Unfortunately, we ran out of time and weren't able to discuss that slide during the presentation. The discussion would have centered around the acrobatics needed to run developer container in another container. Specifically, the developer container is distributed as a raw disk image complete with GUID partition table and extra partitions that must either be skipped with an offset or be truncated. This image must then be mounted and chrooted.

With regards to your main question: yes, Modulus can absolutely be used to compile and install other kernel modules; in fact, it was deliberately designed this way. NVIDIA just happened to be the first one I needed and implemented. Modulus follows a plugin approach so that implementing compilation for any kernel module X means simply creating a directory modulus/X and providing two scripts: modulus/X/compile and modulus/X/install. Are you working on a particular kernel module? I'd love to give you a hand and add it to the project.
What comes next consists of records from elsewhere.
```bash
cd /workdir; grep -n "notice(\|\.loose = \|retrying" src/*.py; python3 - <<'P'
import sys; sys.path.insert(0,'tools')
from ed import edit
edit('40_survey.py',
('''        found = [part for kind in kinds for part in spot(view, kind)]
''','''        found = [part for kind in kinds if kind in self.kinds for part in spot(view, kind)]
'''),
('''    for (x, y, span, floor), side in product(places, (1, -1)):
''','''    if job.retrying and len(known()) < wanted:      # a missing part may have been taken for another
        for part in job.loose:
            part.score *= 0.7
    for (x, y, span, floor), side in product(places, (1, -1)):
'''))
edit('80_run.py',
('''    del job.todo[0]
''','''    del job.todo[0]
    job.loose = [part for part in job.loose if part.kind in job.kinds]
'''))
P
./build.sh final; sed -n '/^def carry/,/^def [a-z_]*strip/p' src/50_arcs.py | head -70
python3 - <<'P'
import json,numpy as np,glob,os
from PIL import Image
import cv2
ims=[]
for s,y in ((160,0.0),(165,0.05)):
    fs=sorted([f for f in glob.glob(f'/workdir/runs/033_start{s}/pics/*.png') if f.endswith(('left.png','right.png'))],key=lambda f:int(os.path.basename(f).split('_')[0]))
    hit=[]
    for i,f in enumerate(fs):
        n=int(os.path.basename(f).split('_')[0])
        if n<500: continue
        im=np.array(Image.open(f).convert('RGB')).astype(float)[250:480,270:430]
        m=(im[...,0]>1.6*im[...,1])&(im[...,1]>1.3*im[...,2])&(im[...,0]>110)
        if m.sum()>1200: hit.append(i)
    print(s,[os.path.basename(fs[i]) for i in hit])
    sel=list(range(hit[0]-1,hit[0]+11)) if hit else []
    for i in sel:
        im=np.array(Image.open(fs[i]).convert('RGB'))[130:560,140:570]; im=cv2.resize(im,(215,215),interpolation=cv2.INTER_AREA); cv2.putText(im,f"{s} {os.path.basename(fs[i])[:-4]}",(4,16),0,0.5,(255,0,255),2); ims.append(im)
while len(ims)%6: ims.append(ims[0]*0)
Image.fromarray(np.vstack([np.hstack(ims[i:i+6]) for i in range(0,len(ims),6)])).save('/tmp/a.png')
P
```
I too have run into issues with the developer container size particularly when trying to re-use the developer container. In order to circumvent this issue two things come to mind:

  1. we can easily bump the size of the image (as you suggested); this works up til a certain point: we can try to make the file large enough that it is unlikely anyone will run into issues compiling kernel modules but we may need to be sensitive about using too much disk space.
  2. we can mount the image, dump the contents of the image into a temporary directory, and then run the chroot there; this approach allows us to use as much space as we need without explicitly needing to allocate it.

What do you think?

For context, the truncate_bin function is used to remove the leading and trailing bits from the developer container so it can be mounted. Alternatively, we could pass the -o flag to the mount command and specify the offset.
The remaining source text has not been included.